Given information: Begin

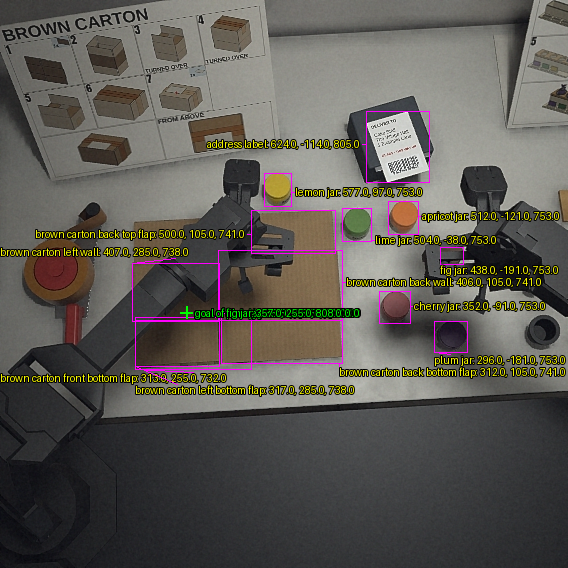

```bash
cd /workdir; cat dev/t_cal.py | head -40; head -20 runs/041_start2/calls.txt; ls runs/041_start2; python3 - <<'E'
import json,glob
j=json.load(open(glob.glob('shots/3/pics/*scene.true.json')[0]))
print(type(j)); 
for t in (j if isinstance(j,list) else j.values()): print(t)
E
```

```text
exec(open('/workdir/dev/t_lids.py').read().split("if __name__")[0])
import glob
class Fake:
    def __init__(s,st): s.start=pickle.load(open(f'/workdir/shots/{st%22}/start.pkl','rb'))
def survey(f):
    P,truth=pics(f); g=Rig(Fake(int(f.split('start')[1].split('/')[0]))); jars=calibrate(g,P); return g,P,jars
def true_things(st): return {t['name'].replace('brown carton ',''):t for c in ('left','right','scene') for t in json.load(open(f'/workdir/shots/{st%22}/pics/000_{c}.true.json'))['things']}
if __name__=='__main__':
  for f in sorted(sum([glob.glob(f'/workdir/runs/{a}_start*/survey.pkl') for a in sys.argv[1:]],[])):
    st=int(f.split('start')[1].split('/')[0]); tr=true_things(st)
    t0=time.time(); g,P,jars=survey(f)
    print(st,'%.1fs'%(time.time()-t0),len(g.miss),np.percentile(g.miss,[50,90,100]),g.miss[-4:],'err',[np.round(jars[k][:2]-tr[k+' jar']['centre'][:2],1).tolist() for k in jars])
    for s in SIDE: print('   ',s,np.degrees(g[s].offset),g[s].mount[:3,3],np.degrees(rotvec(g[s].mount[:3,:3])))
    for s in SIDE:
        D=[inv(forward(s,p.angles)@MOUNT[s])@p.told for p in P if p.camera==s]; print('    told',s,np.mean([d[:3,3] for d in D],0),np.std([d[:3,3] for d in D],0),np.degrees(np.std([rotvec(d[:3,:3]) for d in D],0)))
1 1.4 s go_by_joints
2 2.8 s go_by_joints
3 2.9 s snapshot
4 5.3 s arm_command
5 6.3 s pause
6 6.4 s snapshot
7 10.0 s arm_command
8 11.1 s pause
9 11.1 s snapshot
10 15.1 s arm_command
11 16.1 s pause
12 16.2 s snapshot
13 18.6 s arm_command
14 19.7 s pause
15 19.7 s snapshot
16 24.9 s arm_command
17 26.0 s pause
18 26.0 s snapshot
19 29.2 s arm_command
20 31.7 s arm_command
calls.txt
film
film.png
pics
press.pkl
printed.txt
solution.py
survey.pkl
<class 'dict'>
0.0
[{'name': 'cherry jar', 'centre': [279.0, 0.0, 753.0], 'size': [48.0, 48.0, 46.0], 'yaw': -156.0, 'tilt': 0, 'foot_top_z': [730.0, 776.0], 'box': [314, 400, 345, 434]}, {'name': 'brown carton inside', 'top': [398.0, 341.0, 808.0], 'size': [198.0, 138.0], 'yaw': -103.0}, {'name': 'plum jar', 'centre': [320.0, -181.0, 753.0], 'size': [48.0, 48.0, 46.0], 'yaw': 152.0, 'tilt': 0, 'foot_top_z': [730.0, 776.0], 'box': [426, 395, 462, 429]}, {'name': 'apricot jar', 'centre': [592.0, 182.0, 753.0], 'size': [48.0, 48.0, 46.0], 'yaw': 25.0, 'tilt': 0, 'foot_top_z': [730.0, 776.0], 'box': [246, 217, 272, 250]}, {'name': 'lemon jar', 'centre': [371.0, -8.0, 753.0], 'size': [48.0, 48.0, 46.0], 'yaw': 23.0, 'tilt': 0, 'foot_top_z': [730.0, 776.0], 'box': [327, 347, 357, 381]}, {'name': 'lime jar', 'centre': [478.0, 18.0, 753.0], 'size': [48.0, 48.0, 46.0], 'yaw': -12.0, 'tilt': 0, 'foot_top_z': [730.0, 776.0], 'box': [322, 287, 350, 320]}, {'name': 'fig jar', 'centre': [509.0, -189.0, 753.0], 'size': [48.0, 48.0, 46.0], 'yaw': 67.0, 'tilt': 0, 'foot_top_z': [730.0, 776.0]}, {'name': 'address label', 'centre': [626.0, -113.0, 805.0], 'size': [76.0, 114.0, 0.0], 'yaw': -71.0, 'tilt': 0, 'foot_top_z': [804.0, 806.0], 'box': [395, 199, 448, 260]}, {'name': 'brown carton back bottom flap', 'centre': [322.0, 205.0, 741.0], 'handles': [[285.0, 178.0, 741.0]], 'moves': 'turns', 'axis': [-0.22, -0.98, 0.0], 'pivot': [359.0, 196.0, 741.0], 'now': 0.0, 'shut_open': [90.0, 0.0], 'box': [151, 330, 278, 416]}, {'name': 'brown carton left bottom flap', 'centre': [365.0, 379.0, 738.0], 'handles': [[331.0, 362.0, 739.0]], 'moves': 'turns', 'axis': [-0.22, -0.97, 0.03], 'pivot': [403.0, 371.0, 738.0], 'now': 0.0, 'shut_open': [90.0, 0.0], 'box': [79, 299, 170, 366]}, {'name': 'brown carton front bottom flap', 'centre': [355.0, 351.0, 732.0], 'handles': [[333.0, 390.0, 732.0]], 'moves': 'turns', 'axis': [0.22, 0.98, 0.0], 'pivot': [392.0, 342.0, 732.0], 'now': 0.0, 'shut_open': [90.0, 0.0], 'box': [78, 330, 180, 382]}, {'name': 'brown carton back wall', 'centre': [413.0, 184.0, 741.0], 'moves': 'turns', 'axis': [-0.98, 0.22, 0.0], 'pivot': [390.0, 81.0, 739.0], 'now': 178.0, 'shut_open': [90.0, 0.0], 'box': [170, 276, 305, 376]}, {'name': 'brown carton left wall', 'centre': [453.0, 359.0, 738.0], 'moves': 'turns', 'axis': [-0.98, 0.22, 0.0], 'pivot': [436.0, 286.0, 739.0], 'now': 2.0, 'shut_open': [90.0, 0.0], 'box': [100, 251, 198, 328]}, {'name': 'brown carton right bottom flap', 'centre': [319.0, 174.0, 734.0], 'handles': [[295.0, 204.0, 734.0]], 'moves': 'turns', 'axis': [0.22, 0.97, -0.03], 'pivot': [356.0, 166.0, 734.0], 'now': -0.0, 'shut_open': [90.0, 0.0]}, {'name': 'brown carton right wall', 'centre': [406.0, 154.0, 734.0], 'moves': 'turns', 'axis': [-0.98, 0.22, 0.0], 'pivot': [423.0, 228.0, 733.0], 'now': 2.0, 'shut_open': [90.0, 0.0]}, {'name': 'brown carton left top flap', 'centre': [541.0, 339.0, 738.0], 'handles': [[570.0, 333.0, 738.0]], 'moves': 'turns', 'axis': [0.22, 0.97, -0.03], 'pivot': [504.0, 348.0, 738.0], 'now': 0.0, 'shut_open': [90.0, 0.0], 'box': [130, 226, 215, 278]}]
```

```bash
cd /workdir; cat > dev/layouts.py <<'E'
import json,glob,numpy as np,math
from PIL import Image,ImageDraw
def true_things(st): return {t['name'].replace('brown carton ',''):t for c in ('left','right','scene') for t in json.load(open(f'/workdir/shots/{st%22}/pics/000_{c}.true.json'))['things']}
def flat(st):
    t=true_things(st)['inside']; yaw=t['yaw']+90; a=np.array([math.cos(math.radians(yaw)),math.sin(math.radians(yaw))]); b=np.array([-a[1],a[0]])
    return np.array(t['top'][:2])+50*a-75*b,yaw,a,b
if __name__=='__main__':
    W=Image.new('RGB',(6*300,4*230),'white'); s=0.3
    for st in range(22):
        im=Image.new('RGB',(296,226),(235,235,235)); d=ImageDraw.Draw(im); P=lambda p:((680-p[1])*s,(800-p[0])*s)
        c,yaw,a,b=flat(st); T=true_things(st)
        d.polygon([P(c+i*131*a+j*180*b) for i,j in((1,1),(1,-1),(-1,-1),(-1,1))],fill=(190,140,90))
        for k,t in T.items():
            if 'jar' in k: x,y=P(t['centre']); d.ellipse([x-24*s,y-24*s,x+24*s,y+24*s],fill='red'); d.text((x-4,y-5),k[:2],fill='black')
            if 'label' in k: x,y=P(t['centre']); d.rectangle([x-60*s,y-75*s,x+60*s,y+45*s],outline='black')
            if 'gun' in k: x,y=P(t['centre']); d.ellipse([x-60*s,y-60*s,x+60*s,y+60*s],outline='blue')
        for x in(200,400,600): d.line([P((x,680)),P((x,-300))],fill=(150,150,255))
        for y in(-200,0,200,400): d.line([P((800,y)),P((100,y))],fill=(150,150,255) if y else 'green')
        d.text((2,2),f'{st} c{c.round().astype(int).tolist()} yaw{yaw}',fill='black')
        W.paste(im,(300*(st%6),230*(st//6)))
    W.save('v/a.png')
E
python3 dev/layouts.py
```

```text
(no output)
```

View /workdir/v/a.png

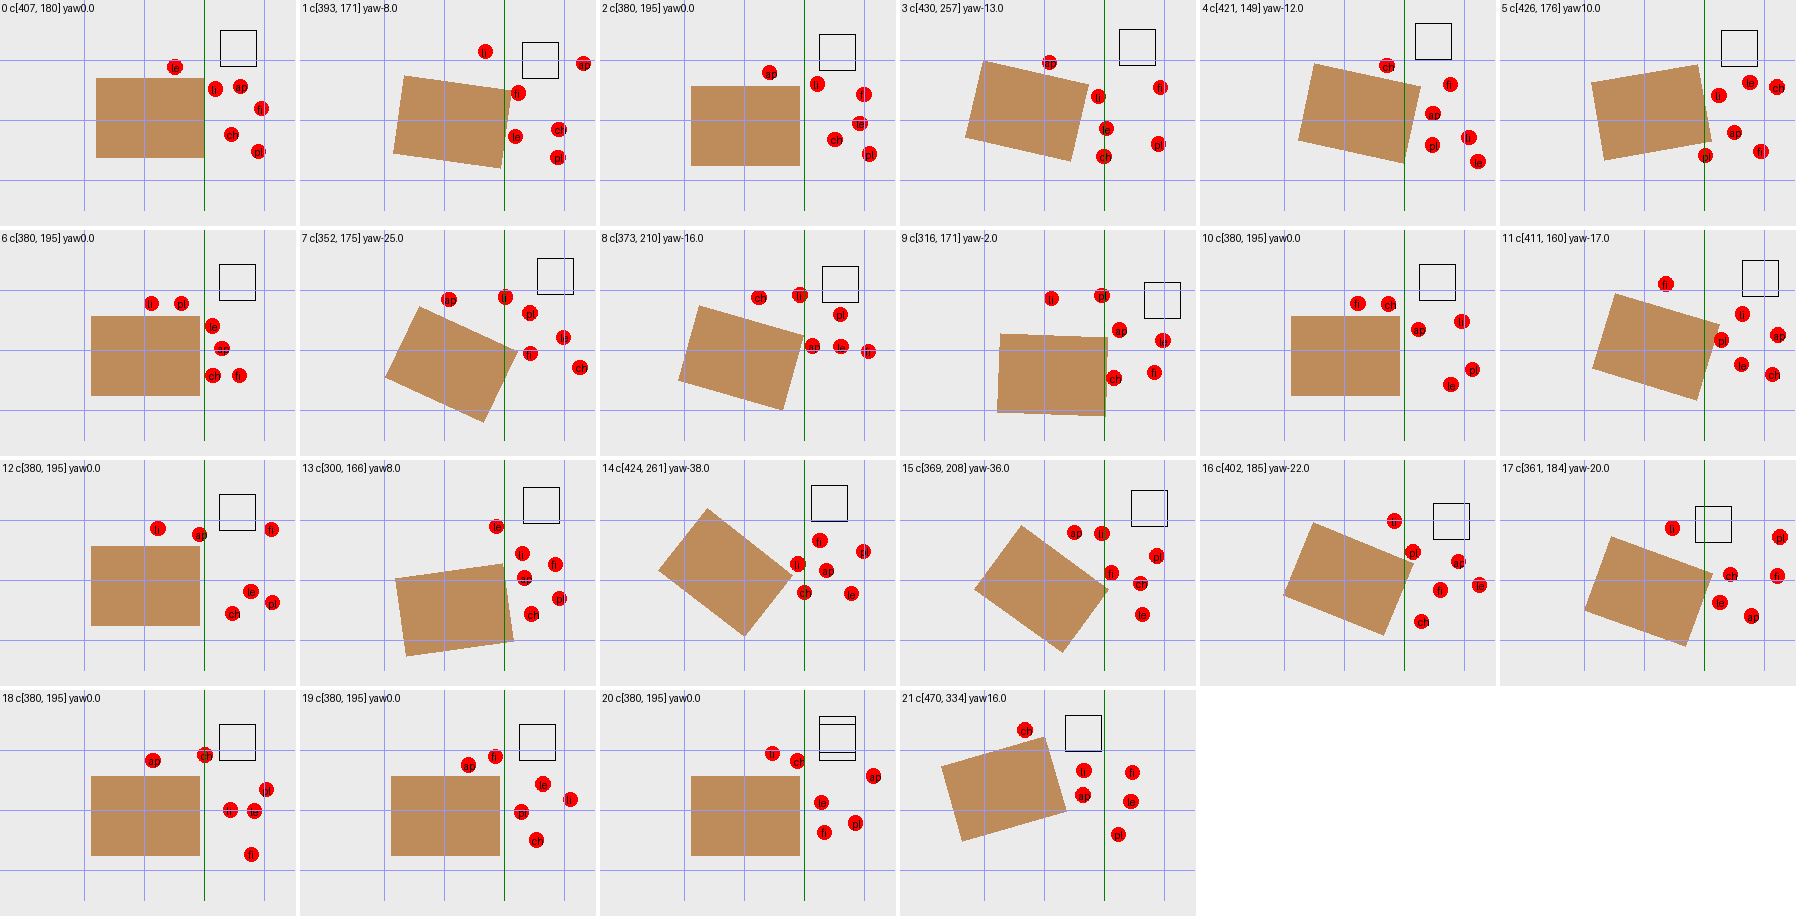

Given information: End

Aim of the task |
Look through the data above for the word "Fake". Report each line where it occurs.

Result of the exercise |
class Fake:
    P,truth=pics(f); g=Rig(Fake(int(f.split('start')[1].split('/')[0]))); jars=calibrate(g,P); return g,P,jars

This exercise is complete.